Abuse At Texas Institutions Is Beyond 'Fight Club'

Sign for Corpus Christi State School i i

Staff members at Corpus Christi State School in Texas have been charged with staging a late-night "fight club," using residents with mental retardation. Todd Yates/AP/The Caller-Times hide caption

itoggle caption Todd Yates/AP/The Caller-Times
Sign for Corpus Christi State School

Six staff members at Corpus Christi State School in Texas have been charged with staging a late-night "fight-club" using residents with mental retardation. The abuse was discovered accidentally, when one of the workers lost his cell phone, which contained videos of more than a year of the fights.

Todd Yates/AP/The Caller-Times

At a state institution for people with mental retardation in Texas, six staff members have been charged with taking part in staging what have been called human cockfights, using residents with mental retardation. The accusations have raised questions about how workers trained and hired to care for some of the most vulnerable people in society could instead treat them with cruelty.

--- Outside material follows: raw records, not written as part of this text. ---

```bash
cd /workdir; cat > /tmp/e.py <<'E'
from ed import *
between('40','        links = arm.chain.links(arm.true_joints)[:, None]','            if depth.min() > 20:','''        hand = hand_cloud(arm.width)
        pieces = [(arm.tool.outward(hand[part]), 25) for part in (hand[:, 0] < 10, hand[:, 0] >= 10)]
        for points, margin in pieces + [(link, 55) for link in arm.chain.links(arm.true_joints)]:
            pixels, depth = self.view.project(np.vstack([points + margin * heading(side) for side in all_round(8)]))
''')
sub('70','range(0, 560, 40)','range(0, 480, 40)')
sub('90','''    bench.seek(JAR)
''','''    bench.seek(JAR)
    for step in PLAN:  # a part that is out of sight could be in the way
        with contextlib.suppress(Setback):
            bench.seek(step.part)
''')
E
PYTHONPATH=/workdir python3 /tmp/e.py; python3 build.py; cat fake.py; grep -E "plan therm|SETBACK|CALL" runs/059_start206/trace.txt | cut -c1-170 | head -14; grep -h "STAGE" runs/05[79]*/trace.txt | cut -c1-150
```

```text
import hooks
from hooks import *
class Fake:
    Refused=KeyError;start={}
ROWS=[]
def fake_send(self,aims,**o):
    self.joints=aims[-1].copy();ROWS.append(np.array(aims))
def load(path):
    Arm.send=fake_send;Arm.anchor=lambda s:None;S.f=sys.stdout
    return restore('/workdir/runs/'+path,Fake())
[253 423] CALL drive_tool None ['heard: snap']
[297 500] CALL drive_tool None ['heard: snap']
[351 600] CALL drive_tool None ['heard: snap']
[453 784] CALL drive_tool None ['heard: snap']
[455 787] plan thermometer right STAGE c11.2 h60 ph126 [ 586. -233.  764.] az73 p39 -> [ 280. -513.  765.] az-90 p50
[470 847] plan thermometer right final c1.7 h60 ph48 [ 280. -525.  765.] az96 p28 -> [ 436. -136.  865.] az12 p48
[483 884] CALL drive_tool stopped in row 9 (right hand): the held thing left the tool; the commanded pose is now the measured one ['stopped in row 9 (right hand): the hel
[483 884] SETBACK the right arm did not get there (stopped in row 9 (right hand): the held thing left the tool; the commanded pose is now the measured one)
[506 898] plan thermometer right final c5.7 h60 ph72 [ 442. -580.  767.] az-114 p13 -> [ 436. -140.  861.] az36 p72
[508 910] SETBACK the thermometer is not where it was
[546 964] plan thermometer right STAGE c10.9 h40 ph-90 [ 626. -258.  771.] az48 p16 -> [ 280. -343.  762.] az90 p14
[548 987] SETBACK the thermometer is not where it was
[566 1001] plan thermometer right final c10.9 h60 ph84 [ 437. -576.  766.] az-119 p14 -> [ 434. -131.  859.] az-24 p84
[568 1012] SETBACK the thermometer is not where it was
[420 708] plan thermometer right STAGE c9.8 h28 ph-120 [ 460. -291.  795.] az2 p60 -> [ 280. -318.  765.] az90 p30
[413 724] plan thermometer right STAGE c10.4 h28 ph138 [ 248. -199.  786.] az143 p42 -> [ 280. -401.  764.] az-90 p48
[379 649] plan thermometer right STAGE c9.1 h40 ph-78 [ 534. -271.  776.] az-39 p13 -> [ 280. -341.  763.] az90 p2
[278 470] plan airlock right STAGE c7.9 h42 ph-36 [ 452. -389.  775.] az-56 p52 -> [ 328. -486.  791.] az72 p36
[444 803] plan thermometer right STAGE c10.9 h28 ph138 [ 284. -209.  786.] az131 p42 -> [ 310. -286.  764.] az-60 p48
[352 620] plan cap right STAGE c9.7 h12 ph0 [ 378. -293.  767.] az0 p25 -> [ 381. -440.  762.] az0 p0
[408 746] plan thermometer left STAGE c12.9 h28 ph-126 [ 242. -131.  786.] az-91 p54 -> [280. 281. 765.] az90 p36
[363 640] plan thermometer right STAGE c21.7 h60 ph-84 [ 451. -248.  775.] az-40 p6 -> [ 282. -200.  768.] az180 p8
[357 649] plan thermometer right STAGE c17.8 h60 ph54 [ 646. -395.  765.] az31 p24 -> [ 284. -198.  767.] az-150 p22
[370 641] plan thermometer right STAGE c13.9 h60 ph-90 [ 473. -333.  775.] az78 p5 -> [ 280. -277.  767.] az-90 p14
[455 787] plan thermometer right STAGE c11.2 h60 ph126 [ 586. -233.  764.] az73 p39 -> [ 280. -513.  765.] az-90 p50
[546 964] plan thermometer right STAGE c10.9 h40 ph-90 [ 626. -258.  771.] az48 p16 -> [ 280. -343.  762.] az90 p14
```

The fights became known only because one of the workers lost his cell phone. It was found and turned over to an off-duty police officer. The phone had videos of more than a year of staged late-night fights, some as recent as this past January.

Cell Phone Evidence

Corpus Christi Police Capt. Tim Wilson says the videos showed a "lot of pushing, shoving and (in) several of the videos, there were punches thrown, and in one video we have a worker kicking one of the clients."

Wilson says one staffer narrated the fights, and those involved can be seen clearly on the videos.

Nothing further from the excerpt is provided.